Forbidden error when chmodded 777 and chowned apache
This feels like something that should be so very, incredibly obvious, but I'm having trouble figuring it out.
I'm using the Apache installation included with Fedora Core 5 (as opposed to one from source, though I'm not sure how much it matters here). I have a directory with files in it (extracted from a .zip file -- it's from the SourceForge "amazoop" project if it helps any, just so we're on the same page), and when I extracted it to my server homepage directory (/var/www/html), under its own subdirectory(titled amazoop), the subdirectory and its files were unreadable by Apache. I tried making a new folder and moving the files into there (naming the old folder "snacks", which it still couldn't read, and naming the new directory "amazoop" again, but it just shows up as an empty folder and trying to read the files or subfolders results in a Forbidden error from Apache. I already tried:
chmod -R 777 amazoop
and
chown -R apache amazoop
...but, oddly, it still doesn't help. I'm fairly certain it's something weird with the files, since I remember having to chown them as my main user just to read them after chmod'ing 777 (though I just chown'd them back to root and could still read them as my main user, so maybe I'm just crazy; but I still can't view them through Apache), and I have to use su to chown them to apache even when I'm logged in as my regular user. Even when I do this, when I try to view anything in the directory, it still doesn't let me.

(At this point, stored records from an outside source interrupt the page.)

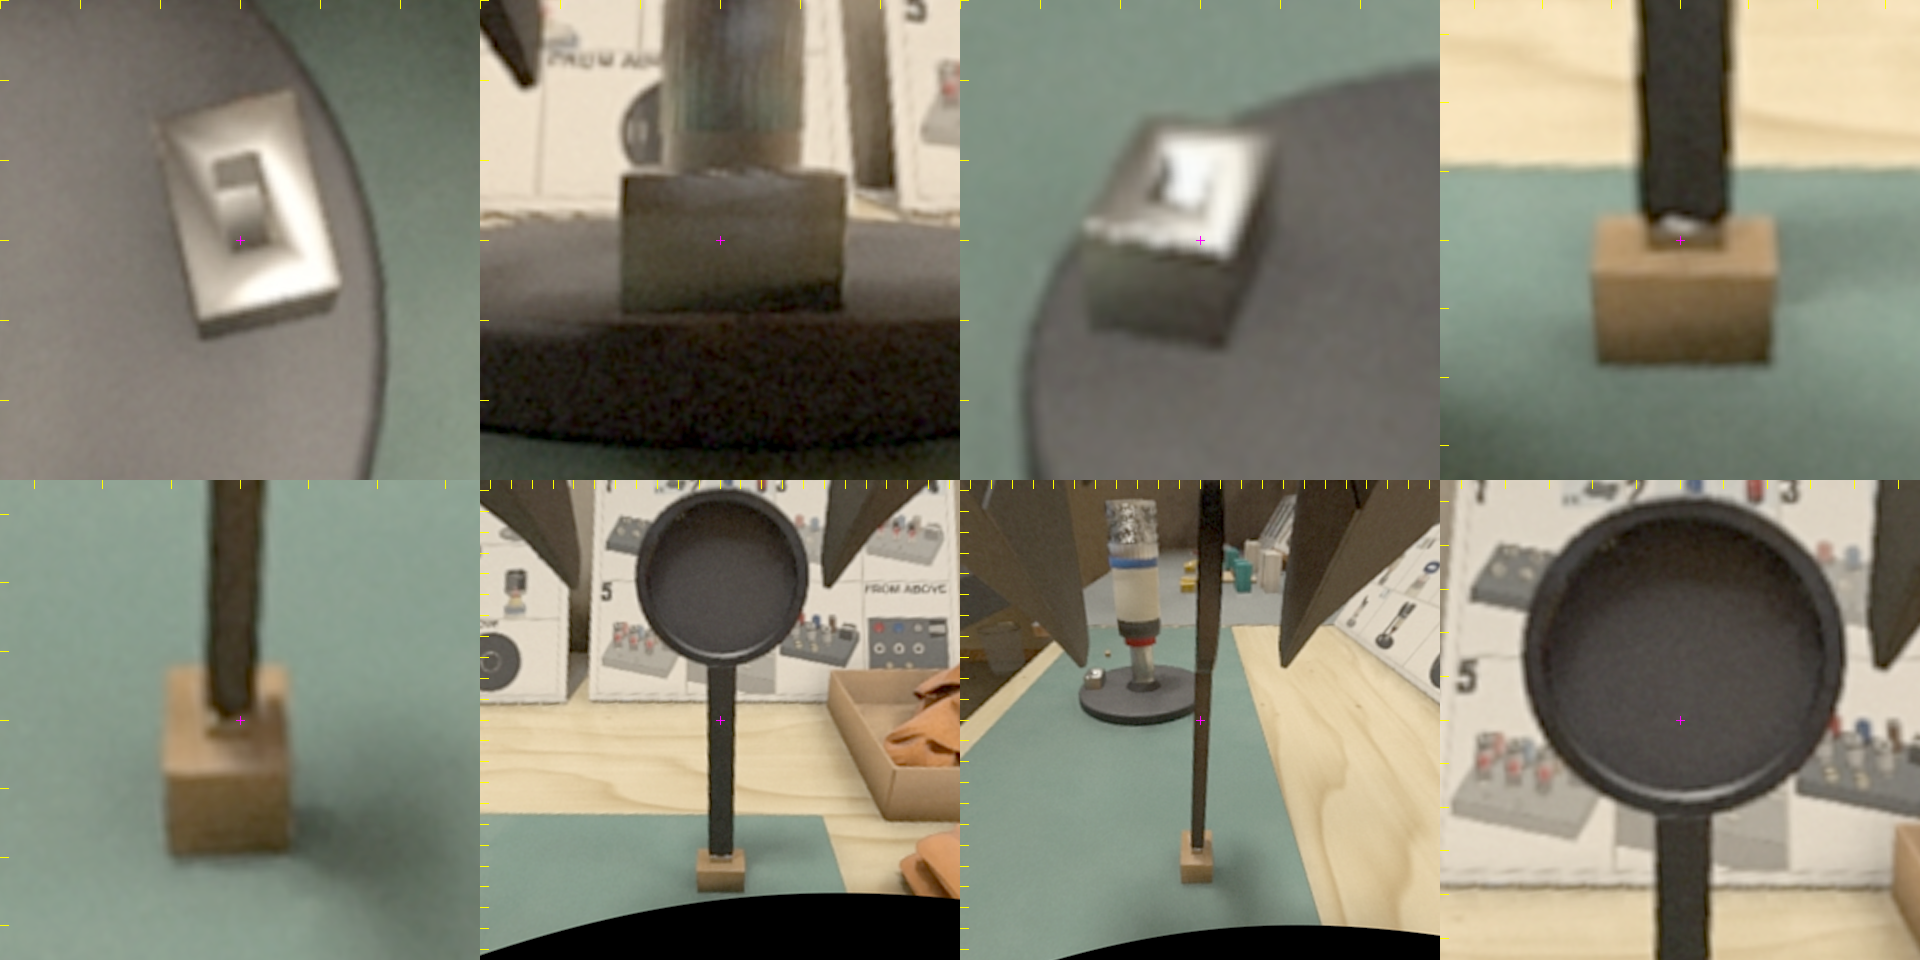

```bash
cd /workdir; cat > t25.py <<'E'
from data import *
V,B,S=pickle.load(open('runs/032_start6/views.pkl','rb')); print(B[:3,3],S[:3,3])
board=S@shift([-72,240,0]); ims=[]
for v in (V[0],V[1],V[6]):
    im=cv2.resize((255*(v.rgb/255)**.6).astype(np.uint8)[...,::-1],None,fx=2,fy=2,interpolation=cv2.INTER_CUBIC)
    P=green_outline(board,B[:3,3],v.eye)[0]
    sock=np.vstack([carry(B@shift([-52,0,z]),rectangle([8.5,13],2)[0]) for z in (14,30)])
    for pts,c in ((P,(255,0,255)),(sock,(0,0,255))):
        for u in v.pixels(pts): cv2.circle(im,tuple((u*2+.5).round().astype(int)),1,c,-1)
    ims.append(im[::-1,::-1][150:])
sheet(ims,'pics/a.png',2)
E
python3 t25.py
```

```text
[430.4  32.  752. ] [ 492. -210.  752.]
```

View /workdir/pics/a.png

There's no .htaccess in the folder, either. I checked httpd.conf for anything unusual -- I didn't notice anything, but I'm still pretty new at this, so it's likely I could've missed something. Anyway, it gives me the feeling that this should be something incredibly simple and obvious, but I'm still missing it (again, I'm still new at this). I'd definitely appreciate any ideas of what to look at that might help.
P.S. - When I downloaded the .tar.gz version of amazoop and extracted it as my user, even I couldn't read them. I had to use su and delete them from the command line. It could be something with them rather than a generic Linux question, but seeing as the site doesn't mention anything about it in the documentation or the forums, I'm guessing this problem is unique to me.